Tue Nov 18, 2014, 04:52 PM
Nov 2014

Just a shitty way to force people into risky investments and/or privatized schemes instead of good quality and secure social security and medicare for all.

Fuck it.

We who had accounts lost our butts while execs were vacationing at the Ritz Carltons of the world.

 

NYC_SKP

(68,644 posts)
6. My "savings" were in my home, which went almost upside down, and my AIG plan.
Tue Nov 18, 2014, 05:44 PM
Nov 2014

The only saving grace is that I was able to invest in a different home while the market was still down, buy at auction at a really good price that would have been out of reach before.

Vultures.

Sorry about your mom.

My mom and dad had county pensions, a dying form of security.

brush

(53,784 posts)
3. What you describe is market timing by wealth investors
Tue Nov 18, 2014, 05:06 PM
Nov 2014

On paper/or screen that sounds good but it really doesn't work or we'd all be billionaires.

Of course an investor can profit take when there's a strong surge in a particular stock or index fund or mutual or etf fund but then you're sitting there with your short term profit and wondering when to invest back into the stock or fund.

It's all about guessing at that point, and if you wait too long you could miss another upward surge or you can plunge back in just in time for a big drop in prices.

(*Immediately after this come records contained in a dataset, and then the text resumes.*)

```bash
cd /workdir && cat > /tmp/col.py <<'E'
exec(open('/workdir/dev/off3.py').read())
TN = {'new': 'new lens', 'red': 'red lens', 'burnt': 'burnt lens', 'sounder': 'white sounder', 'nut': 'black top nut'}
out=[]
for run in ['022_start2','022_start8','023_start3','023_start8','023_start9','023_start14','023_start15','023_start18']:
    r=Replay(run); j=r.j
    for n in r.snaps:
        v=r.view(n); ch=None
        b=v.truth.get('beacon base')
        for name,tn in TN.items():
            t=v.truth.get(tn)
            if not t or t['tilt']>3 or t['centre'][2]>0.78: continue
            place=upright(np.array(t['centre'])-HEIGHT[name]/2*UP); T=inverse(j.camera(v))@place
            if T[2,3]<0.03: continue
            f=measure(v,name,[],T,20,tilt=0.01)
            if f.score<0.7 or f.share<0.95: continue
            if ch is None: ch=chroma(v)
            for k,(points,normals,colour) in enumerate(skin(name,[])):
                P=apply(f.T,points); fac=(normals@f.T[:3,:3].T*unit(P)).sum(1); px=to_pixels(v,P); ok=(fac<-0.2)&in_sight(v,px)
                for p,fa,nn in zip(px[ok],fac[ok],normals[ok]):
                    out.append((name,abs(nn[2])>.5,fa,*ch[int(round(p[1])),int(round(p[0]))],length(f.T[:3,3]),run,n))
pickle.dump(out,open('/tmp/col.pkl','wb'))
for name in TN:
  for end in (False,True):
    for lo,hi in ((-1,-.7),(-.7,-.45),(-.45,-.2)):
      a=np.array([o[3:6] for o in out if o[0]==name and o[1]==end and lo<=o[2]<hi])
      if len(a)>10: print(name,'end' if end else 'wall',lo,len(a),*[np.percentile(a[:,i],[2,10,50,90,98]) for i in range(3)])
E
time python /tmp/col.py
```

The strategy that most season investors advise is to stay in long-term (with money that you aren't going to need for 5 years or more) and the market will rise over that time. Of course there will be corrections but over all, it will go up more than down.

401Ks invested in just a single company stock is not a good idea. Most company 401K plans offer diversity options for different mutual funds in entirely different market sectors other than the company stock. The wise move is to take advantage of those options so all your investment eggs aren't in the one-company stock basket.

Market timing is a quick way to lose big or lose out even bigger.

GreatGazoo

(3,937 posts)
4. The Stock market is a shell game
Tue Nov 18, 2014, 05:12 PM
Nov 2014

Let's look at the DOW. They tell you to "buy and hold" but the DOW regularly dumps stocks that have peaked. Here are stocks that were dumped by the DOW and replaced with winners over the last 20 years:

Kodak (2004)
Woolworth
Hewlett Packard
Citgroup (dumped in 2009)
Altria
Honeywell

Bank of America gets add in 2008 and dumped in 2013.

Personally I would focus more on Standard of Living rather than "wealth distribution." The SOL has been in decline in the US since 1968. The rate of decline has picked up in recent years. Gambling in a rigged game is not the answer.

brooklynite

(94,585 posts)
8. My Apple Stock is up 60% in the past year...
Tue Nov 18, 2014, 05:52 PM
Nov 2014

My 401(k) is up 8%. All a matter of picking balanced index funds and stuff you actually know about.

GreatGazoo

(3,937 posts)
9. yes. I put my father in Apple when the stock was $10 (2001)
Tue Nov 18, 2014, 06:33 PM
Nov 2014

If you stick with stocks that you are well informed about you can do okay but I still disagree with the idea that everyone should be in stocks, or that the stock market is the way for the 99% to get the same ride as the 1%.

(btw, my father's broker sold at $35 and thought he was genius for doing so.)